The Constitution, remember, demands that “lawful money” be made only of silver or gold.  So although the 1950 revision was vague, it still met the legal definition imposed by the Constitution.  The Fed’s paper could be redeemed for gold or silver on demand.

Then in 1963, the wording was changed again.  This time it read:

This Note Is Legal Tender for All Debts, Public and Private.

This statement meant the money could not be exchanged for gold or silver or – for that matter – anything else.  In effect, this money was money only because the Fed said it was.

Fiat currency became the new star of the show.  To Rothbard, the Fed is nothing more than a massive counterfeiting operation that forces Americans to pay ever-growing interest on money that continues to be worth less and less.  In Rothbard’s opinion, the only way to stop this vicious cycle is “by the return to a free market commodity money such as gold, and by removing government totally from the monetary scene.”

Rothbard sums up by stating “that gold, that scarce and valuable market-produced metal, has always been, and will continue to be, by far the best money for human society.”  Having said it, he turns his attention to the 100 Percent Gold Dollar.

Rothbard does not advocate a return to the pre-1933 gold standard.  Why?  Because “it seems clear to me that the gold standard of the 1920s was so vitiated as to be ready to collapse.  A return to such a gold standard … would only pave the way for another collapse.”  Instead, Rothbard advocates a 100 Percent Gold standard.  Such a system, he argues, would end “fractional-reserve” banking, which is “simply fraud.”  In addition, it would bring inflation to a screeching halt and force governments to balance their budgets.

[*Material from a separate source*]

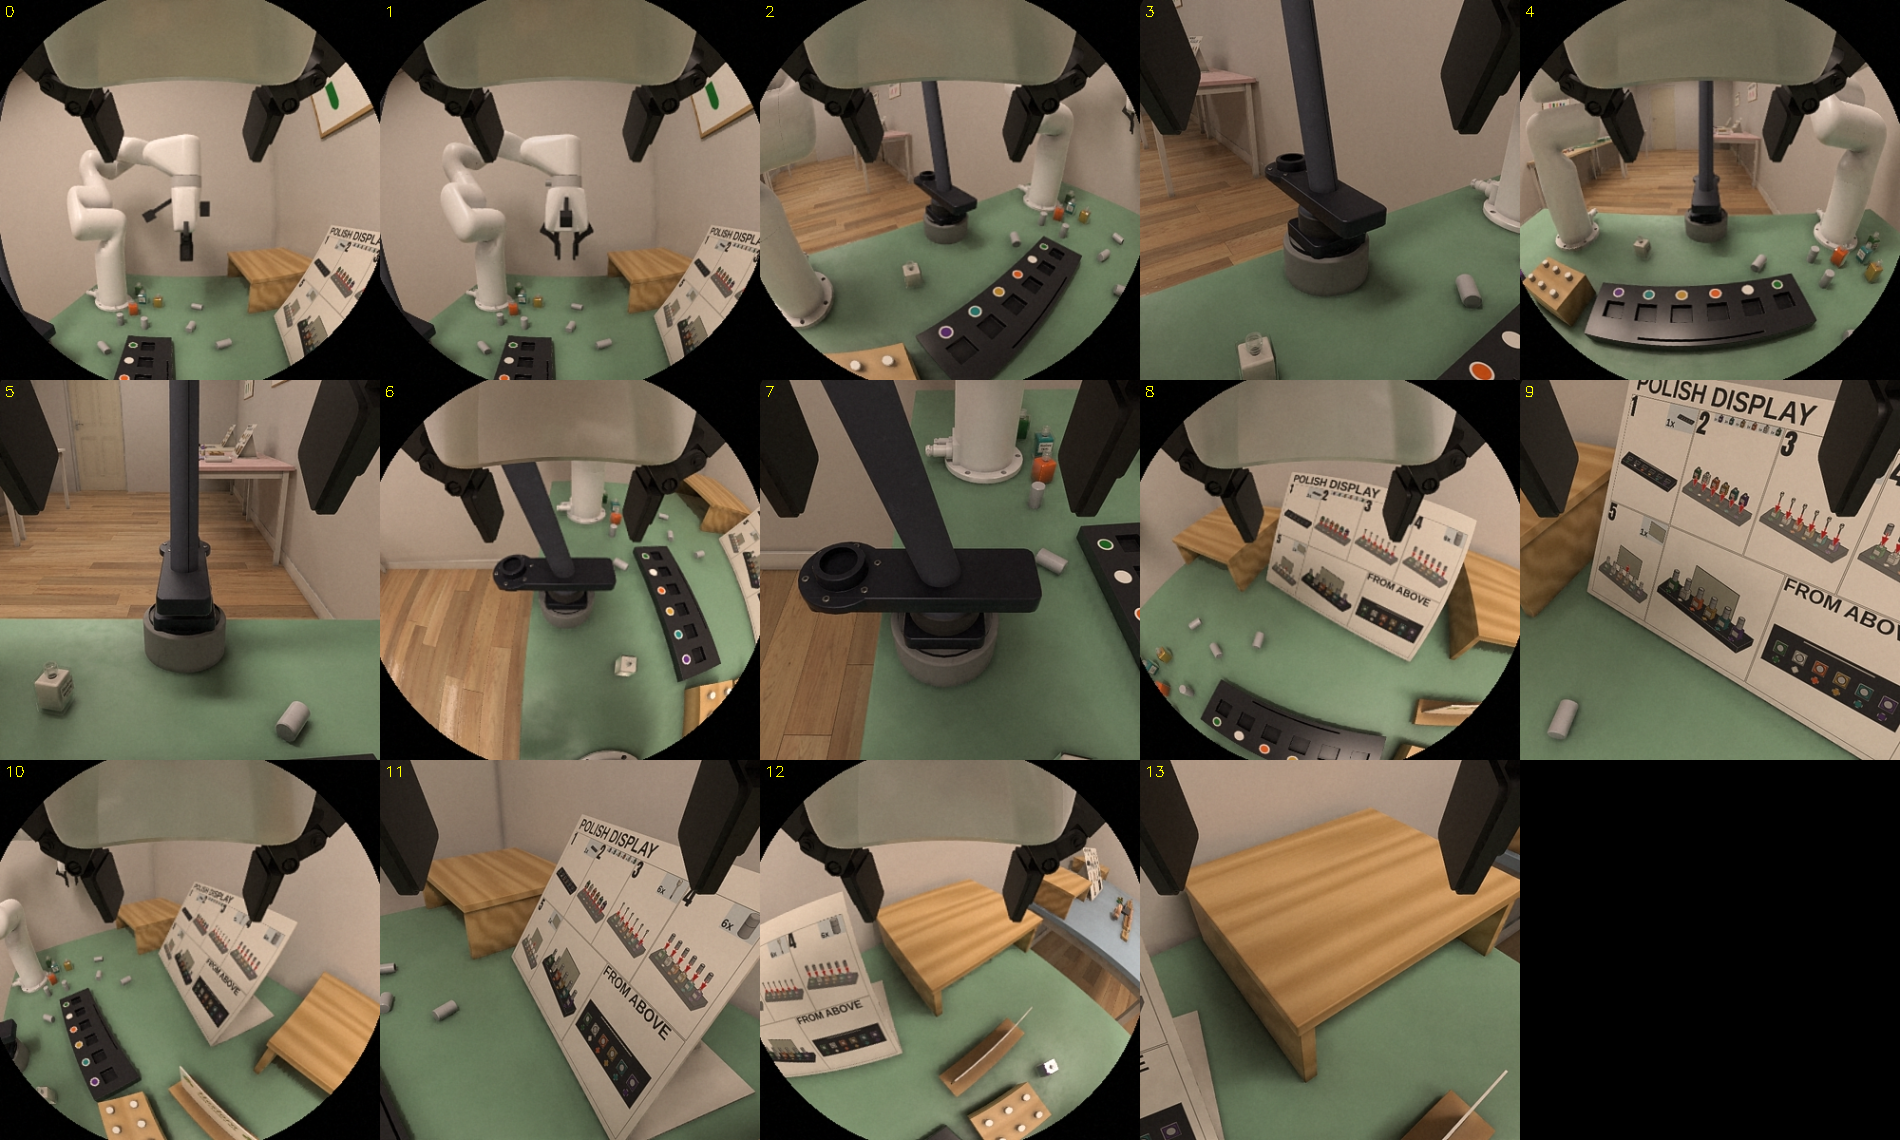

One of the big objections to 100 percent gold is that the money supply would be insufficient.  In short, there wouldn’t be enough money to go around.  Rothbard counters this objection by directing attention to the “great monetary lesson of classical economics:  that the supply of money essentially does not matter.”  In other words, Rothbard is saying that money is a medium of exchange.  Which means the purchasing power of the available money supply will adjust accordingly.  Each monetary unit will be worth more.

Rothbard goes on to state bluntly “this is the only system compatible with the fullest preservation of the rights of property.  It is the only system that assures the end of inflation and, with it, of the business cycle.  He admits that his recommendation is “radical,” especially in today’s world.  Yet he insists that such a measure is in keeping with the great traditions of Jefferson and Jackson, both of who “were fully devoted to capitalism and the free market.”

Adopting a 100 percent gold dollar would be painful, concedes Rothbard.  He perceives two ways to go about it.  “Force a deflation of the supply of dollars down to the currently valued gold stock” or “raise the price of gold.”  Whichever route is selected, Rothbard believes it must be done.  Not to do so is “to abandon human reason.”

This is a powerful book.  Its message is powerfully argued.  Much historical and logical evidence is presented.  Yet one has to wonder if anyone is listening.

5-star On the Read-O-Meter, which ranges from 1 star (meager) to 5 stars, What Has Government Done to Our Money? commands 5 100-percent gold stars.